От этой этики отречения отталкивается и фильм «Ностальгия», в первой сцене которого мы находим самые мизогинические высказывания из всех, что есть в фильмах Тарковского. Горчаков попросил экстравагантно красивую итальянскую переводчицу Эуджению сопровождать его в храм, где хранится «Мадонна дель Парто». В храме Эуджения встречает простого, но несколько мрачного старосту, который комментирует ее нескромный вид и противопоставляет ее благочестивым женщинам, участвующим в обряде плодородия. Сцена соответствует более или менее постоянному в фильме противопоставлению развязно эмансипированной современной Италии более традиционным устоям русской родины Горчакова, которую он вспоминает (или представляет) в виде деревенского дома, перед которым стоят ждущие его жена, дети и собака.

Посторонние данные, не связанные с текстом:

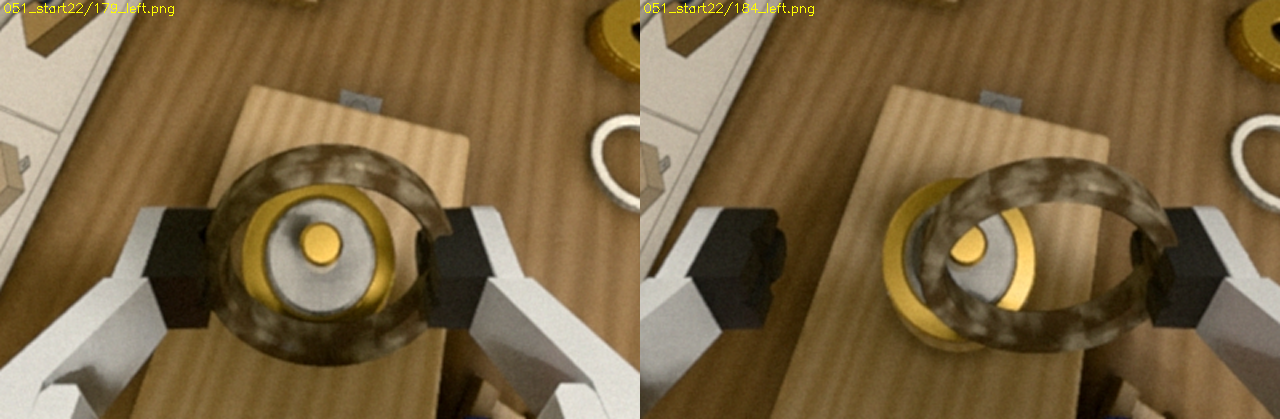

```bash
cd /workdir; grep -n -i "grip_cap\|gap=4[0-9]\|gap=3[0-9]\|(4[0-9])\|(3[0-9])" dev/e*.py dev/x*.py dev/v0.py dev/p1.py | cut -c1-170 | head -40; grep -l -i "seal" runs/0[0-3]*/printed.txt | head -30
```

В этой первой сцене Горчаков не только молчит, он даже отказывается входить в храм, жалуясь (в духе самого Тарковского во «Времени путешествия»), что «надоели мне ваши красоты хуже горькой редьки». На самом деле Горчакову надоели не только «Мадонна дель Парто» или зрелищный обряд благочестивых итальянок; ему вообще надоело видеть. В этом, несомненно, Горчаков находится в союзе со старостой, который говорит Эуджении, что такие праздные зеваки, как она, подрывают эффективность обряда для верующих. Когда она спрашивает, в чем цель обряда, то он отвечает: «В чем хочешь». Как в «Сталкере», вера сама себе награда; нужно лишь покорно отдаться. Но это не значит, что и фильм, подобно обряду плодородия, прежде всего требует благочестивого самоотречения зрителя. Отречение способно показаться нам ретроградным понятием, не только благодаря монашескому ореолу самого термина, но и потому, что оно предполагает отказ от деятельной ответственности за состояние мира. Ведь отречься можно только от того, что предлагают другие. В данном случае зритель может отречься от желания интерпретировать фильм – например, поддаваясь тому, чего требует фильм от зрителей. Отрекаясь таким образом от своих индивидуальных потребностей и побуждений, зритель дает согласие на вхождение в общее пространство, в котором может образоваться своего рода общество. Однако все это может произойти лишь в том случае, если режиссеру предоставляется исключительное право видения, чтобы он мог нам показать то, во что мы заранее обещаем верить.